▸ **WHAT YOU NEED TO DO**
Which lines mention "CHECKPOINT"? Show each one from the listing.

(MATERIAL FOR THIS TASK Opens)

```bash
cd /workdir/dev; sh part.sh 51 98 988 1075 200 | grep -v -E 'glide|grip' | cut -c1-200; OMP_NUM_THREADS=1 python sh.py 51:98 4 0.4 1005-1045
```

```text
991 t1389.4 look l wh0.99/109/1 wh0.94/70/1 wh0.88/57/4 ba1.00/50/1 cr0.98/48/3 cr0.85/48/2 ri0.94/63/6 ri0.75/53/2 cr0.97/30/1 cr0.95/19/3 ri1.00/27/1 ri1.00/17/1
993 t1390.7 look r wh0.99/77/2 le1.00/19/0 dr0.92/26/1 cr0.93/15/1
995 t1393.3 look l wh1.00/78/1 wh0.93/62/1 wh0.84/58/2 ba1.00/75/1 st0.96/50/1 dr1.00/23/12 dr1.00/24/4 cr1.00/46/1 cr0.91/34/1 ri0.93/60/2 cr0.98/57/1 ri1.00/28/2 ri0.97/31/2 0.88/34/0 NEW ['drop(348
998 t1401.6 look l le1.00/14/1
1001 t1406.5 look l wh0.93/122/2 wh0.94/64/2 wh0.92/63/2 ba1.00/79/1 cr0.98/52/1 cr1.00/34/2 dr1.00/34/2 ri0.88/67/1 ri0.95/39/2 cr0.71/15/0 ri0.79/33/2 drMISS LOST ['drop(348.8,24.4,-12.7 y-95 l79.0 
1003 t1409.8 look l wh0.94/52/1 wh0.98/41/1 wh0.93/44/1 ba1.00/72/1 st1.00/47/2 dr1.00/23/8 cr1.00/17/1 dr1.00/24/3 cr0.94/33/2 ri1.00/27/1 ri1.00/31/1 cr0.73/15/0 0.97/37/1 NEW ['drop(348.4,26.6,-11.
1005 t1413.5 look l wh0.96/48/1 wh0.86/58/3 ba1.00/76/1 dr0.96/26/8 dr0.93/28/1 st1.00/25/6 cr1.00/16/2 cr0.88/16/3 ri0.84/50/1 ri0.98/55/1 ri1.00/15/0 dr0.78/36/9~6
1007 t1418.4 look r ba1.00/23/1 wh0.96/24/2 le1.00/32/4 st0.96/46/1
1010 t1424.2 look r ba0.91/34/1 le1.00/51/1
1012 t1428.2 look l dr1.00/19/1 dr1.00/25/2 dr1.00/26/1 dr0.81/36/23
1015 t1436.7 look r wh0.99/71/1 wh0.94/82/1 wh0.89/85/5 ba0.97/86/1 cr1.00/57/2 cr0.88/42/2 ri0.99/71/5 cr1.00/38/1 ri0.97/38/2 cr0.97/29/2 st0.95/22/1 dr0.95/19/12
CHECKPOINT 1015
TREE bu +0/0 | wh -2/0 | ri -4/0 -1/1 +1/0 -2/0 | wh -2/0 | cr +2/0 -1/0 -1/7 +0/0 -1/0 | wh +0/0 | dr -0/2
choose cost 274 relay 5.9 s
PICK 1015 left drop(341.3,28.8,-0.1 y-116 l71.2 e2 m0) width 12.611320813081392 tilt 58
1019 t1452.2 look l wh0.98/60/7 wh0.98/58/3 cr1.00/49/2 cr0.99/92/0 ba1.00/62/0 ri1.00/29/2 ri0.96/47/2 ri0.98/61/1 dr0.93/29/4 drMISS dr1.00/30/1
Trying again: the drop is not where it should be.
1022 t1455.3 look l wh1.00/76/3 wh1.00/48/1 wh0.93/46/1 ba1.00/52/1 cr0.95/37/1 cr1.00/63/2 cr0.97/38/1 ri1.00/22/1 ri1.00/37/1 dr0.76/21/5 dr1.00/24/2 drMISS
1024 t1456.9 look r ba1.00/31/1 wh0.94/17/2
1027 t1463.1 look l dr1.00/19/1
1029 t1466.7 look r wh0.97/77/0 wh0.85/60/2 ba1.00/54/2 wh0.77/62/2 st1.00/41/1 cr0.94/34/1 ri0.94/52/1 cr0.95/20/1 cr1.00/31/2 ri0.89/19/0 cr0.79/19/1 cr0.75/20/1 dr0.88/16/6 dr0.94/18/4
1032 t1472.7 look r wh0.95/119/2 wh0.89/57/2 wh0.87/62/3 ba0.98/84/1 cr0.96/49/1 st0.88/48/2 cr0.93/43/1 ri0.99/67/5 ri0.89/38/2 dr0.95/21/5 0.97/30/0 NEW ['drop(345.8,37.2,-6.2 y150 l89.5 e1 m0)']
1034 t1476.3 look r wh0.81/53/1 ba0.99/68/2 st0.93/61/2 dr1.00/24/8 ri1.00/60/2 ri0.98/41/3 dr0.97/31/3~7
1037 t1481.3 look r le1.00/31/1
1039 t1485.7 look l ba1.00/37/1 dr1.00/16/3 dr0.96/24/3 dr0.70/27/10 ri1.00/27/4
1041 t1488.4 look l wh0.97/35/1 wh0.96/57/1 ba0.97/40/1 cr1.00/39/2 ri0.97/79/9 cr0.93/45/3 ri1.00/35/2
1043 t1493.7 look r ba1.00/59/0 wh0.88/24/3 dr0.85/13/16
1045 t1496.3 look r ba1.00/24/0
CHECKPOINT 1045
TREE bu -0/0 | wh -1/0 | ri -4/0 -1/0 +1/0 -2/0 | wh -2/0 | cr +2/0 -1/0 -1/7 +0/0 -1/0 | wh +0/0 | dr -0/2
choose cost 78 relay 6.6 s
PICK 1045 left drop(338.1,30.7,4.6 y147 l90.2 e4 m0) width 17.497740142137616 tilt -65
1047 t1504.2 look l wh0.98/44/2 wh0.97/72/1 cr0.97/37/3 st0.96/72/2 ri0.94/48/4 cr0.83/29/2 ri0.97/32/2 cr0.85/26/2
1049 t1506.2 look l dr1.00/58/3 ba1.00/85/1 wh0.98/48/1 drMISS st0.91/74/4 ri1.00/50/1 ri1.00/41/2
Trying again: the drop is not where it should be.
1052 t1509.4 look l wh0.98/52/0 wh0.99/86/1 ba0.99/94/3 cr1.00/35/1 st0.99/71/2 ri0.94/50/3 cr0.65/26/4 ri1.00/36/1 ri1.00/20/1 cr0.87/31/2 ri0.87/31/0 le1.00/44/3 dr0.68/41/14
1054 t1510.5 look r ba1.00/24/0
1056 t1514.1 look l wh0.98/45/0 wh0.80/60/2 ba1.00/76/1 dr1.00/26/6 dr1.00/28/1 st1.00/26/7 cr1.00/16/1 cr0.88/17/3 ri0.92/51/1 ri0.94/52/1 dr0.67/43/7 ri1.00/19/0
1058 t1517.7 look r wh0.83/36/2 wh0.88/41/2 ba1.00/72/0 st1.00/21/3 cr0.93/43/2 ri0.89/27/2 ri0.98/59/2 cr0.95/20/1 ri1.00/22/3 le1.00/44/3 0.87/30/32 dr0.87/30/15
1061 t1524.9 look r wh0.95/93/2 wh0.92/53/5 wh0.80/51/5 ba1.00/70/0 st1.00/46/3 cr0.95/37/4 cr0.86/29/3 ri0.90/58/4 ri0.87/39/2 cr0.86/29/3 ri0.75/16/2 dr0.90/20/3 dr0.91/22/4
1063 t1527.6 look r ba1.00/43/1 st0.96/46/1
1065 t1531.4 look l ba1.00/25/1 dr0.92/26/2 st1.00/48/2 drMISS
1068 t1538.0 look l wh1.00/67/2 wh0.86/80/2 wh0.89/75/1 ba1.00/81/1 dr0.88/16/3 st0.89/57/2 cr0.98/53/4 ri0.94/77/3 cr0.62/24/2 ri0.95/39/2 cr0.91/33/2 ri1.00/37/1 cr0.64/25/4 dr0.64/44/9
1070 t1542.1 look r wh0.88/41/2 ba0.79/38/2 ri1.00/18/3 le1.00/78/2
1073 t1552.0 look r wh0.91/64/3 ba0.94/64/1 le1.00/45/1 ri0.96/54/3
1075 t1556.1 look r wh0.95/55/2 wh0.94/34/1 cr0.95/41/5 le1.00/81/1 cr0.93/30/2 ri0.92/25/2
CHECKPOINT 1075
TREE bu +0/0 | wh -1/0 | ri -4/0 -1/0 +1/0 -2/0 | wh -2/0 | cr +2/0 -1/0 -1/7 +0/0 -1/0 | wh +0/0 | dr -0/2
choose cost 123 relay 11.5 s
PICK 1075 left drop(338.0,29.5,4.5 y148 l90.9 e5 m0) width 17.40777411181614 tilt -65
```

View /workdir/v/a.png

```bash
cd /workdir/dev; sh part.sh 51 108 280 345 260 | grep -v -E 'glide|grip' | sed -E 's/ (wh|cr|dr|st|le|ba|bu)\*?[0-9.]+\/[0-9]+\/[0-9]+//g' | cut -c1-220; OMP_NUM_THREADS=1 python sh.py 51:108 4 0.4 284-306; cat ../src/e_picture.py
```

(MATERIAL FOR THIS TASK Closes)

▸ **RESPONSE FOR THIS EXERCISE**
CHECKPOINT 1015
CHECKPOINT 1045
CHECKPOINT 1075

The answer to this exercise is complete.